Segundo o delegado, o homem está preso preventivamente. "Ele estava dilapidando o patrimônio do garoto. Antes de ir para Salvador, sacou R$ 100 mil. O Mateus vai responder pelos crimes de estelionato, com pena de um a cinco anos de prisão, abandono material, por ter abandonado o João Miguel e deixado a família desamparada e a polícia estuda a possibilidade de também ele ter feito lavagem de capital. A campanha é verdadeira, o menino precisa do medicamento para sobreviver. Ele enganou toda uma sociedade, principalmente o filho dele. Colocando em risco a vida do João Miguel", destacou Gomes.
A reportagem de O TEMPO tentou contato com a mãe de João Miguel, mas, segundo vizinhos, ela e outros familiares saíram do imóvel após a prisão do homem.
Mulher acreditava que marido estava em Belo Horizonte
No dia 8 de maio, Mateus disse para a companheira que faria um curso de vigilante em Belo Horizonte.
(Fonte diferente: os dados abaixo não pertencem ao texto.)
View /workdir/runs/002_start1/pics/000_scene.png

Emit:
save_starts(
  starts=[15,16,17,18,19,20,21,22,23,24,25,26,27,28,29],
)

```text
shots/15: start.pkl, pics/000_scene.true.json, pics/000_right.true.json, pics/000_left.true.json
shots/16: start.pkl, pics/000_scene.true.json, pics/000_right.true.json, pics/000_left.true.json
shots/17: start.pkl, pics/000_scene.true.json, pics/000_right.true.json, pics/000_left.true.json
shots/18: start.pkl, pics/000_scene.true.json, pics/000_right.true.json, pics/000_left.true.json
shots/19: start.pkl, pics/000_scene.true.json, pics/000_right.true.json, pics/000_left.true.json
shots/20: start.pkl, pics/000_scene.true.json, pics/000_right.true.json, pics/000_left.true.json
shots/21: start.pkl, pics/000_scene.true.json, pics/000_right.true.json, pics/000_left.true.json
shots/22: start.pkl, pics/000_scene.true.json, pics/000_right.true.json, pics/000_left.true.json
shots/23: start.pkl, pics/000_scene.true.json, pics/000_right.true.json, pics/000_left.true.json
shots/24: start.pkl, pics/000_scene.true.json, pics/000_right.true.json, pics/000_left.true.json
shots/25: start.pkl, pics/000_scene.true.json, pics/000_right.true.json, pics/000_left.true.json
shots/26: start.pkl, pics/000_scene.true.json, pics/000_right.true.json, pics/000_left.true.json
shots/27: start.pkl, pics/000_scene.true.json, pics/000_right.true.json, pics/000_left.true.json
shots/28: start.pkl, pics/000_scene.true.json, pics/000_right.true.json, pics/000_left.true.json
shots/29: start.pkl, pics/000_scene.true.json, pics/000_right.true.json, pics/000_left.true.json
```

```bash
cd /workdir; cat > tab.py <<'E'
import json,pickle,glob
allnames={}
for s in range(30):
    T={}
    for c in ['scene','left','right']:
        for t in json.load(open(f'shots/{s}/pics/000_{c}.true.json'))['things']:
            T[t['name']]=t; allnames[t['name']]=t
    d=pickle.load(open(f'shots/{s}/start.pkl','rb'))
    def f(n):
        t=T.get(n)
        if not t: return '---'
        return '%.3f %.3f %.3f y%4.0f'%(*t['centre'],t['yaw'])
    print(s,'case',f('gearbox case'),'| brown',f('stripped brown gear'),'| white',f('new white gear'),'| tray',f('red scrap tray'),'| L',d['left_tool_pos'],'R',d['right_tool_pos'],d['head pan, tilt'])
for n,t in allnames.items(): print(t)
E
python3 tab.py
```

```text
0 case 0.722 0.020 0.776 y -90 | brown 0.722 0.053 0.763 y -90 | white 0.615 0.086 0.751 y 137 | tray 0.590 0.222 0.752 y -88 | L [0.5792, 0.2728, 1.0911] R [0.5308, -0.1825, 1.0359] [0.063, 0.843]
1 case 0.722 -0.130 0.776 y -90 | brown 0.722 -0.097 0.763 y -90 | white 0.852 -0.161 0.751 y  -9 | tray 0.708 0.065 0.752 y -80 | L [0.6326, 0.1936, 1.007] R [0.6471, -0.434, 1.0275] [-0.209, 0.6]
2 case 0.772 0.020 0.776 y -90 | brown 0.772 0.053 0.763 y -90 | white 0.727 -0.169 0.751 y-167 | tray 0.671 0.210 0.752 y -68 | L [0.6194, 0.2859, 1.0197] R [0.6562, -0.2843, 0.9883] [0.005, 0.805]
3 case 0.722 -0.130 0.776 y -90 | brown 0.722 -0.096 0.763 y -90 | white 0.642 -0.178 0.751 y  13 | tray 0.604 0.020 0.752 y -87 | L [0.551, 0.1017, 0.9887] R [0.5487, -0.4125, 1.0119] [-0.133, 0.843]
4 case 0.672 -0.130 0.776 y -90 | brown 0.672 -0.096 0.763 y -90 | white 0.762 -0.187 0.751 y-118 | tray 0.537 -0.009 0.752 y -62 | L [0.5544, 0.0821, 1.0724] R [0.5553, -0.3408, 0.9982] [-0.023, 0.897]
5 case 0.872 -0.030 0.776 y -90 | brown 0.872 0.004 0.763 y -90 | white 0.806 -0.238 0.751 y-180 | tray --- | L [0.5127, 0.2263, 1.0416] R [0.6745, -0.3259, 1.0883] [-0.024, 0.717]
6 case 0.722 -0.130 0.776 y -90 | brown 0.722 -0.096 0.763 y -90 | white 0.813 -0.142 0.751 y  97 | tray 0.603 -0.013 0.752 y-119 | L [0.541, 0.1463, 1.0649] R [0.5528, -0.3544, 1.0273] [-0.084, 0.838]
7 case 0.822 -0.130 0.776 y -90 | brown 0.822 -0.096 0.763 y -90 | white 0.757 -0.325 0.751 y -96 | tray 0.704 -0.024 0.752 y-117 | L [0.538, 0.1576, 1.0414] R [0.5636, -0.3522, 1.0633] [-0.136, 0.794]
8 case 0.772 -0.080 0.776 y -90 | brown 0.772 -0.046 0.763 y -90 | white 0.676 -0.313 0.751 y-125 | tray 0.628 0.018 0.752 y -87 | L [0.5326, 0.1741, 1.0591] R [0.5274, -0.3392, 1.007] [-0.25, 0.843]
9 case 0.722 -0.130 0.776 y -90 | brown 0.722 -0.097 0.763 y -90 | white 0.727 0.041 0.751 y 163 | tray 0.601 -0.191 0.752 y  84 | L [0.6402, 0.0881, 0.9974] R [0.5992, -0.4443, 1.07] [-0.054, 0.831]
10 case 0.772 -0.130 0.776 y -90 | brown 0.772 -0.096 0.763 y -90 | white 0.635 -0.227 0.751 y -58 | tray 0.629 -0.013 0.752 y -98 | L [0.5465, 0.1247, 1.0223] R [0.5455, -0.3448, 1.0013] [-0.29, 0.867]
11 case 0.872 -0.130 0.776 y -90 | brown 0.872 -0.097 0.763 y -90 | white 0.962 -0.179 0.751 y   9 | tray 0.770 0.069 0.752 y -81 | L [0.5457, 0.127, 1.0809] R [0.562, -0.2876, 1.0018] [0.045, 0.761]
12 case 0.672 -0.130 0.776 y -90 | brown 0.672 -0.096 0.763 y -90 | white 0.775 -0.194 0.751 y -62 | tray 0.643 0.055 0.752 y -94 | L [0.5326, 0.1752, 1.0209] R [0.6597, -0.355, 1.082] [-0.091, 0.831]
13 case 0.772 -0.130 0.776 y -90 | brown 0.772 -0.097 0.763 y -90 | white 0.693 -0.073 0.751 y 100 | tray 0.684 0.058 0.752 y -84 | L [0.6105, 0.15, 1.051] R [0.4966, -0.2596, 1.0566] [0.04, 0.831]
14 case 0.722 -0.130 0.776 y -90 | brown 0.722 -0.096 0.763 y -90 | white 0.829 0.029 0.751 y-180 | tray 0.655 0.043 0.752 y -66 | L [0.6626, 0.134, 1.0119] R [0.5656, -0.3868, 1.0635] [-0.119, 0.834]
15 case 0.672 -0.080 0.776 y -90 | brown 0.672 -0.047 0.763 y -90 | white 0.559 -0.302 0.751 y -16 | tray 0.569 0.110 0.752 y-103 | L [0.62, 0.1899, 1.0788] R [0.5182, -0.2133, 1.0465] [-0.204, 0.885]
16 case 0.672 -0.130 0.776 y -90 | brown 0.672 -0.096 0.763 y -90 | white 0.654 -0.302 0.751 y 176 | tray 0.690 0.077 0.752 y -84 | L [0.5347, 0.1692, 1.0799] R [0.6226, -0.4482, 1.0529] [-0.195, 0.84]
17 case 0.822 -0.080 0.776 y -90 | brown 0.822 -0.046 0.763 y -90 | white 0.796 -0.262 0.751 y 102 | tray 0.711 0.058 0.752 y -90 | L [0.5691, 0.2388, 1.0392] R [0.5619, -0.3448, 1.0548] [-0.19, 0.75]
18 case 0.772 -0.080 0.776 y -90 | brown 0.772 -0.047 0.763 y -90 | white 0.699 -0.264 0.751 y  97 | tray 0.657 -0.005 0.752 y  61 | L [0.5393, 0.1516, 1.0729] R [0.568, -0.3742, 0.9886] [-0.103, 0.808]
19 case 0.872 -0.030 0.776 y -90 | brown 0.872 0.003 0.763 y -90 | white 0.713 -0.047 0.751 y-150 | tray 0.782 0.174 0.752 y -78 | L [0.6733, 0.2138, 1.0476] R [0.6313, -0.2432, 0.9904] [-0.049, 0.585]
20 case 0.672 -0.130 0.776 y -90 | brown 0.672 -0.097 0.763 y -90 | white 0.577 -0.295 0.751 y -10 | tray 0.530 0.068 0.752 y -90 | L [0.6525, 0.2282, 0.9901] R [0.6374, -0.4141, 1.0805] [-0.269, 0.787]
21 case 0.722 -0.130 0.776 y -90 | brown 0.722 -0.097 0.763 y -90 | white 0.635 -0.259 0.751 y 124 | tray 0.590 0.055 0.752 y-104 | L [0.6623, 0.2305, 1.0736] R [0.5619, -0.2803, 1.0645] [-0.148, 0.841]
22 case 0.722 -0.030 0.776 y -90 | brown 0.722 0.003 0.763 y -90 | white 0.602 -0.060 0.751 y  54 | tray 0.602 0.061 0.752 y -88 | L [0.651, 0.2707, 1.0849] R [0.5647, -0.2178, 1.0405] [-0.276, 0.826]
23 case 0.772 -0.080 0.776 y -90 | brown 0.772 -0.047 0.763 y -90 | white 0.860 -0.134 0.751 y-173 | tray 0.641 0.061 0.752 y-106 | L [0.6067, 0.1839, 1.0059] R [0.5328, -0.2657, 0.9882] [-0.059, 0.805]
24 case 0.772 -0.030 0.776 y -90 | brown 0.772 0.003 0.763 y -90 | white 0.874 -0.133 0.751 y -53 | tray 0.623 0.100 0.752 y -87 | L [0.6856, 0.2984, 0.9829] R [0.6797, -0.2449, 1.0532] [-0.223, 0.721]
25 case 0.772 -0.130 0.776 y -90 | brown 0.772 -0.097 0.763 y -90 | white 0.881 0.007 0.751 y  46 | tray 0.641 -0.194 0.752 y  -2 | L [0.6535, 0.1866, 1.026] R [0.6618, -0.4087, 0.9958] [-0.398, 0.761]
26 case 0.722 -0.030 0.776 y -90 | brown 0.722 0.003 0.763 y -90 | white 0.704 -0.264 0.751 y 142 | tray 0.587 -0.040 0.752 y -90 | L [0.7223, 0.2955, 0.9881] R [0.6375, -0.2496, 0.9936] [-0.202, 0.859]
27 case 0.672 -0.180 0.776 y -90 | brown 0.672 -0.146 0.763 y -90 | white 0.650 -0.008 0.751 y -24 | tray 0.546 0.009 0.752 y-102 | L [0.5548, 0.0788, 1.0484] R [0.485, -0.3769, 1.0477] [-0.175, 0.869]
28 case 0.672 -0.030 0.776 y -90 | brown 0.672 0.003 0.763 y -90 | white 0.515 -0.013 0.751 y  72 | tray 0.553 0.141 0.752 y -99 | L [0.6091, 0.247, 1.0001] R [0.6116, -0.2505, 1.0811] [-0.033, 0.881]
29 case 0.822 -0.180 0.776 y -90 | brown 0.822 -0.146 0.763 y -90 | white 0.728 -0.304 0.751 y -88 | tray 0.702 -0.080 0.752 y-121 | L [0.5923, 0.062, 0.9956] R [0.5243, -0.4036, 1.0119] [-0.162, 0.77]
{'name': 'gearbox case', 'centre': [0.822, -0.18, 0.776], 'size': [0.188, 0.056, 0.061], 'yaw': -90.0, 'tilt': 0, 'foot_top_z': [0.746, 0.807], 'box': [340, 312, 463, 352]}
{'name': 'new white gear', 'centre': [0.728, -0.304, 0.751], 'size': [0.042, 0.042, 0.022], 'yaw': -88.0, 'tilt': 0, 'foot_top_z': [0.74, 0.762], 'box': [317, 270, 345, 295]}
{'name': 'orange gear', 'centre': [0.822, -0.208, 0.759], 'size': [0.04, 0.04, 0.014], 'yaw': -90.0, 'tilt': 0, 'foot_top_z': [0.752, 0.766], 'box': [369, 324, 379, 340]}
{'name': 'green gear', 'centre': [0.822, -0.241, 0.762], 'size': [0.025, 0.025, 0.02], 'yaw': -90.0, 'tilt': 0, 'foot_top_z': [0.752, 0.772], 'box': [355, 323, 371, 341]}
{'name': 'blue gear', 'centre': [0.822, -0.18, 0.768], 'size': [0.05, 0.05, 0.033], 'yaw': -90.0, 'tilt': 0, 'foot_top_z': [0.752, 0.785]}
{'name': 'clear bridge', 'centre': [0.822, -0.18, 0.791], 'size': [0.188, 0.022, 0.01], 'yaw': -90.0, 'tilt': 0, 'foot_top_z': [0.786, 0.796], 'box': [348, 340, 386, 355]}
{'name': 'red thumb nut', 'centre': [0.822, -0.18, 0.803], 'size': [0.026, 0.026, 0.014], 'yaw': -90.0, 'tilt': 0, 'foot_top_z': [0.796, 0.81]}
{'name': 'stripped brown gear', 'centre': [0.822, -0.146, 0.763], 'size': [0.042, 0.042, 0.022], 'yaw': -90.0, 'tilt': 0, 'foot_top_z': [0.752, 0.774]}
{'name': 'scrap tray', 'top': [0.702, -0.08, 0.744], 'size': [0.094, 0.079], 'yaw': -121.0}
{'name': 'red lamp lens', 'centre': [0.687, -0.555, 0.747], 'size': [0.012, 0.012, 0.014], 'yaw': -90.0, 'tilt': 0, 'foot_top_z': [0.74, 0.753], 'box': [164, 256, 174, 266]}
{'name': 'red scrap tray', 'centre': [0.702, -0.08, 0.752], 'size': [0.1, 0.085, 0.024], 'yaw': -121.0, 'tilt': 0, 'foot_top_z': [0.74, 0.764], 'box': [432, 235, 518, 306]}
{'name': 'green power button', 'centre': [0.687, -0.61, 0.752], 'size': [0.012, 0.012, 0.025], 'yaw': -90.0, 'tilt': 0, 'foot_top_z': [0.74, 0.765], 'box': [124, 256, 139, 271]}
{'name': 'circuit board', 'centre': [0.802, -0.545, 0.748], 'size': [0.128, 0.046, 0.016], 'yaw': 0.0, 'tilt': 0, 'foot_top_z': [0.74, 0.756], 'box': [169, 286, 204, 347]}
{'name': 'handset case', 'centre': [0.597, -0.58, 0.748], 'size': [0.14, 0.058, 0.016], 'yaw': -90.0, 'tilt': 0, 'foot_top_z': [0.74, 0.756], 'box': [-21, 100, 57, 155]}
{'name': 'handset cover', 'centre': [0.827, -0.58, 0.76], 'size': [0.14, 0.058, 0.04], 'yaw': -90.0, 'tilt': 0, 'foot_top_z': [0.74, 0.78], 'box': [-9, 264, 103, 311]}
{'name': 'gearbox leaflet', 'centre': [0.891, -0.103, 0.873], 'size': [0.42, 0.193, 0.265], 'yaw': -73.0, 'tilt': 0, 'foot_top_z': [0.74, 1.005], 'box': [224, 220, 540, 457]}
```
Ele chegou a procurar o estabelecimento, mas não há informações se iniciou o curso.
Ainda conforme a polícia, o suspeito esteve em Salvador ao menos outras duas vezes.
"Acreditamos que os desvios começaram em abril. Duas contas eram administradas por ele e as outras pela mãe. O valor não poderia ser retirado. Era para ir acumulando para comprar o medicamento. O Mateus afirma que está arrependido por ter gastado o dinheiro, mas as circunstâncias em que o encontramos em Salvador não demonstra ser uma pessoa arrependida", disse o policial.
Caso repercute em Conselheiro Lafaiete
A descoberta do desvio de dinheiro deixou os moradores de Conselheiro Lafaiete perplexos. Para quem ajudou na campanha, Mateus era um pai dedicado. "A campanha começou em agosto do ano passado. Artistas locais faziam shows e doavam os cachês, pessoas de outras cidades também ajudaram. A gente fica triste pelo menino, pela mãe e pelo outro filho de 11 anos", contou uma das participantes da campanha, que pediu para não ser identificada.
Uma outra moradora da cidade ficou indignada com os crimes. "Ele é pai. Nunca poderia ter feito isso. Nos enganou para ficar na vida boa. Que pague pelo que fez", disse sob anonimato.
Caso semelhante
O caso de João Miguel, em que acontece a investigação por desvio do dinheiro de doações, não é o primeiro do Brasil. Ano passado, o caso do menino Jonatas, de Santa Catarina, que também é portador da Atrofia Muscular Espinhal, ganhou repercussão nacional.
Os pais dele, Renato e Aline Openkoski, foram presos suspeitos de desviarem dinheiro arrecadado para comprar o mesmo medicamento de João Miguel. A família de Santa Catarina arrecadou mais de R$ 3 milhões. As suspeitas começaram depois que o casal trocou de casa, comprou um carro avaliado em mais de R$ 140 mil e, por fim, foi passar o Ano Novo em Fernando de Noronha, um dos destinos turísticos mais caros do país.